The Big Easy Wedding, pt. 4

Awakened by loud knocks at nine a.m. You rent rooms in these places and everyone just wants to come in. We told the maid to come back later and hung out the “Do Not Disturb” sign for a little more sleep but the spell was broken so we headed downstairs for breakfast. The Sheraton offers a breakfast buffet in its sun-drenched glass-ceilinged atrium, $11.95 and all you can eat. Which never turns out to be much. These people know what they are doing. We ran into Erin and Greg and sat together at a table under some potted palms. Omelettes were available from a courtly chef in a tall hat and we sipped coffee and nibbled at fresh fruit while we waited for him to fry ours up. All in all it was a great buffet, but, in what would turn out to be a pattern for the weekend, the waiters and other staff never quite seemed to be ready for prime time. There was, for example, the difficulty of getting our coffees refreshed. Why was everything self-serve except the one item people are physically addicted to? Restaurant meals just jump the rails for me when I run out of the accompanying beverage. I sit and stare at the food growing cold on my plate, not wanting to keep eating because I know I’ll enjoy it so much more when I get a fresh drink. Next time I’m in a situation like that, I’ll order two cups from the start. We weren’t the only ones who had trouble. Aaron and Julia waited ten minutes after loading their plates for someone to arrive with silverware. Alison’s coffee never arrived, so, as she and Kevin were finishing up, she repeated her request and asked for it to come in a to-go cup. The cup arrived, but it was empty. Later, I had occasion to call guest services for help researching how I would get to the New Orleans airport on Monday. Every question I asked met with the same response: “I’ll look into that and call you right back.” I wasn’t asking how many hot-water heaters the hotel had in the basement; you’d think that, in a “full service” Baton Rouge hotel, the answer to the question “how can I get to New Orleans” would reside in the reference binder next to the guest services operator’s phone.

But I suspect that there was no reference binder at all.

All petty complaints aside, we quickly became addicted to life inside the Sheraton’s shell. I’d never stayed in a “full service” hotel before, but I quickly saw the appeal, especially for this type of travel where one is not from the area and is also not really visiting “the area” (scenic downtown Baton Rouge, anyone?). Anytime we went anywhere we were dependent on other people for a ride, and dependent on their schedules as well, but we were in control inside the cocoon of the hotel.

The wedding ceremony would start at seven p.m. so we guests had the day off and a large party of us retired to the pool. There were pitchers of pina coladas, rum-soaked cherries, and synchronized swimming. Aaron stood on Kevin’s shoulders and left him bruised. I got some typing in but soon had to abandon the effort in favor of socializing like a human being. Such strange customs your species has…
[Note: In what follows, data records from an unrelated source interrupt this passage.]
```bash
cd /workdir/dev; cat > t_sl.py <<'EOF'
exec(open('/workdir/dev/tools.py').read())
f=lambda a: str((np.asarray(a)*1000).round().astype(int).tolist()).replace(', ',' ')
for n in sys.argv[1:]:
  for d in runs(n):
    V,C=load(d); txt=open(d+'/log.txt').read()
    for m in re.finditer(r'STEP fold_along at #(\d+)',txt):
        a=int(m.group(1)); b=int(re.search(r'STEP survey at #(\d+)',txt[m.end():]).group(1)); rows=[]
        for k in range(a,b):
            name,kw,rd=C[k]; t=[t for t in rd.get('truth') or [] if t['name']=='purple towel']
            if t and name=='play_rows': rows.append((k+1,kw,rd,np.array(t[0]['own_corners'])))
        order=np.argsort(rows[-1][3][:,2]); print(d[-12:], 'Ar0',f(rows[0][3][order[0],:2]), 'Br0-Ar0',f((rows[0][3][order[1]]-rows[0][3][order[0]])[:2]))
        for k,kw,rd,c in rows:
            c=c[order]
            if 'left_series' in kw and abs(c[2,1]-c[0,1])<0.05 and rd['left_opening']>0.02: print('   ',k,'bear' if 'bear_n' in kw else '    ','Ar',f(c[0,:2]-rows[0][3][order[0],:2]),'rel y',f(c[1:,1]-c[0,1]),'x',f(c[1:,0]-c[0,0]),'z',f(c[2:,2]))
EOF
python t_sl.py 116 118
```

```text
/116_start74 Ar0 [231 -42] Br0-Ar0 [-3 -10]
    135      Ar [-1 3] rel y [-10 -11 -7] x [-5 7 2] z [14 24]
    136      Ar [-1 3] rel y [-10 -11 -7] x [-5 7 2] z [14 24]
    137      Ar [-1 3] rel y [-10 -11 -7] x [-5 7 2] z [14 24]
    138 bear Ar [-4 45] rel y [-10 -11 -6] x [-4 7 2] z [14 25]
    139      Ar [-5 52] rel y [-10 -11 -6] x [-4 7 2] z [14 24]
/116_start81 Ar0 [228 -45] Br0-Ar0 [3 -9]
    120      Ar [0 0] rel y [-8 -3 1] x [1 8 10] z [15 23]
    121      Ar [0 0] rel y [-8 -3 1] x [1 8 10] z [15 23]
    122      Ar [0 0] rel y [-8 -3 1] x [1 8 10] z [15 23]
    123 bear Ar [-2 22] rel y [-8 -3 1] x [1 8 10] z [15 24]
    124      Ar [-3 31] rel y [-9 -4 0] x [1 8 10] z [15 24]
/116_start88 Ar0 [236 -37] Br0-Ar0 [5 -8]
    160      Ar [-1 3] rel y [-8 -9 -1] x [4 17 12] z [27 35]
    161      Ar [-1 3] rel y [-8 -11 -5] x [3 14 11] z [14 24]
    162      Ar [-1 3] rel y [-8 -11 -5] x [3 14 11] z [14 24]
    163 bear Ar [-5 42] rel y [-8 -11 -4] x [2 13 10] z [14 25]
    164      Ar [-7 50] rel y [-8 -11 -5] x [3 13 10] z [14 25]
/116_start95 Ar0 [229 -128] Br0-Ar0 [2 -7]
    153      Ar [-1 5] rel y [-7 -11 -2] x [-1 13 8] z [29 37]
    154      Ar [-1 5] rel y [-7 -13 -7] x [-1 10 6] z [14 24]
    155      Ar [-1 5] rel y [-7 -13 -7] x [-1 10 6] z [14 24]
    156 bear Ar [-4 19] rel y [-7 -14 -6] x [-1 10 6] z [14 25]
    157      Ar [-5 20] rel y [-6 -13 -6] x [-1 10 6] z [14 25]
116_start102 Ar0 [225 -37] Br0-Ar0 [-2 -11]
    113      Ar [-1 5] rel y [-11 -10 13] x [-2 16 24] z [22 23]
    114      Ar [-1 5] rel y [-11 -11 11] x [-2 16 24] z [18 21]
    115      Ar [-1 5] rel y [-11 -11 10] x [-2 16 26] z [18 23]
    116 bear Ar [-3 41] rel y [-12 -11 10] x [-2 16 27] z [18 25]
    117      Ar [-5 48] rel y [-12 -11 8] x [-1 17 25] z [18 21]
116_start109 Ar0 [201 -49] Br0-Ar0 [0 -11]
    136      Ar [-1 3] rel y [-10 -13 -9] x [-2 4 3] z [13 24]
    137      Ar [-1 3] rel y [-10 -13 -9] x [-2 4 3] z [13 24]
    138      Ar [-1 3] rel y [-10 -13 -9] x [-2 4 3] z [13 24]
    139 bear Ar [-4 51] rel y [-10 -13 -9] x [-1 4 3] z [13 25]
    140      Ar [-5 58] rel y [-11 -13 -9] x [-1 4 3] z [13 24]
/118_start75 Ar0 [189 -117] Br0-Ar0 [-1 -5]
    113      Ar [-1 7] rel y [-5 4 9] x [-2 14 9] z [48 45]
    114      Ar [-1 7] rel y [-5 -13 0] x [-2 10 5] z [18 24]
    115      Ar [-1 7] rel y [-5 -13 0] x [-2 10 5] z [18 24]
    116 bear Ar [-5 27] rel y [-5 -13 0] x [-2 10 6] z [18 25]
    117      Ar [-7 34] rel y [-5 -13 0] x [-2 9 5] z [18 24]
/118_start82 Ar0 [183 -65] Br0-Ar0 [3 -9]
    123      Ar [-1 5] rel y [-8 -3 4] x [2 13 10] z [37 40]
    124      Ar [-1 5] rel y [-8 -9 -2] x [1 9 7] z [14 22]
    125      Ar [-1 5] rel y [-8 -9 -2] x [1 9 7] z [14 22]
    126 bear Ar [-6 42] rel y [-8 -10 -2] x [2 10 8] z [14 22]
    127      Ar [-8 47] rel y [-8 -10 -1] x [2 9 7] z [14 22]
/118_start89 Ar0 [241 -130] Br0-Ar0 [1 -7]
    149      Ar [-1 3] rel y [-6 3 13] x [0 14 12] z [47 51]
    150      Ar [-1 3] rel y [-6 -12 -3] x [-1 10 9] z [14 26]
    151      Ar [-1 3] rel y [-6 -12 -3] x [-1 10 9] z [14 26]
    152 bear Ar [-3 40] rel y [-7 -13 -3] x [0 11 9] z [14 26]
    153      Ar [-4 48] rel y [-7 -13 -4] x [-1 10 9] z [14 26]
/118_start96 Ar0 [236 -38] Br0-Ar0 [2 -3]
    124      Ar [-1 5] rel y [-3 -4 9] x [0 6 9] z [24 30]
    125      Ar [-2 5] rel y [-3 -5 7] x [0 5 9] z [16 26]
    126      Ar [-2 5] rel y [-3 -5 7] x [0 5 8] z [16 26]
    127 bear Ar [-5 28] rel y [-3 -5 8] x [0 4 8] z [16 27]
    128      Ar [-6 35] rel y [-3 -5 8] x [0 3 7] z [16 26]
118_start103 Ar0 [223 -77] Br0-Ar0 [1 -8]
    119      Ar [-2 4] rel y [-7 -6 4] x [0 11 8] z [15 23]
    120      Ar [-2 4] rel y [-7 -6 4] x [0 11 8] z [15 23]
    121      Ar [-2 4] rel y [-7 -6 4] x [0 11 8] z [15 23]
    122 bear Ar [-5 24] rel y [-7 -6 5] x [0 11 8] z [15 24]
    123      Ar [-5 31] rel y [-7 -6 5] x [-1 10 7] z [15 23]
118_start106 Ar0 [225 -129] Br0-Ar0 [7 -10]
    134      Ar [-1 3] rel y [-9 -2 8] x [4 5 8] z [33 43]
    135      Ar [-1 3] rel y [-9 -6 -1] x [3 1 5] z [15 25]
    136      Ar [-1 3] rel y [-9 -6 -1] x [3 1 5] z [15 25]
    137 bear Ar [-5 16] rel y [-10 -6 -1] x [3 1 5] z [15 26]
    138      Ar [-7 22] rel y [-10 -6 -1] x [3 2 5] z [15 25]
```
For lunch, the groom wanted to go to Frostop’s, a local greasy-spoon chain. Kevin and Alison went along but A., Natalia and I decided we wanted to lay in some sort of counterbalance against the caloric excess of the upcoming reception dinner. We retired to Shuck’s on the Levee, one of the hotel’s restaurants, with a window-seat view of the casino boat and the muddy Mississippi, the tug boats chugging past with immense strings of barges. We ordered salads and were glad to finally finish a meal without feeling painfully full before even swallowing the last bite. In the late afternoon, everyone met up at the bar for a last round of drinks with Greg as a bachelor, as meaningless a term as that is among people who tend to live together for years before “the question” comes up, and then we all headed to our rooms to gussy ourselves up for the big night.

The wedding was an outdoor ceremony behind Erin’s parents’ house, officiated by a Unitarian minister who for some reason worked the fact that he was a Unitarian minister into his service about a half dozen times. Two to three hundred people watched from white folding chairs ranged in the grass. Trees loomed overhead (and power lines), and birds provided musical accompaniment. With the ceremony over, guests helped themselves to homemade etouffe and artichoke dip and crackers and cheese for appetizers, with two massive vats of jambalaya for the main course. One of Erin’s cousins, a mortician who moonlights as a limo driver, tended bar and mixed them strong. A local band played for the dancers, the average age of whom was kept low by a pack of little girls who spent the evening whirling and running across the dance floor. The cake cutting was in the living room, where a table groaned under the weight of nine different cakes. A groom’s cake in the next room was fashioned to look like a cheeseburger the size of a car’s tire.

The wedding party’s tuxedo rentals had been of sufficient quantity that the store had thrown in a limousine ride for free, and Erin and Greg were nice enough to offer a ride for everyone headed back to the hotel. Sometimes you see a limo going by and imagine that a wild party is ensuing behind those tinted windows, but really it was all we could do to stay awake.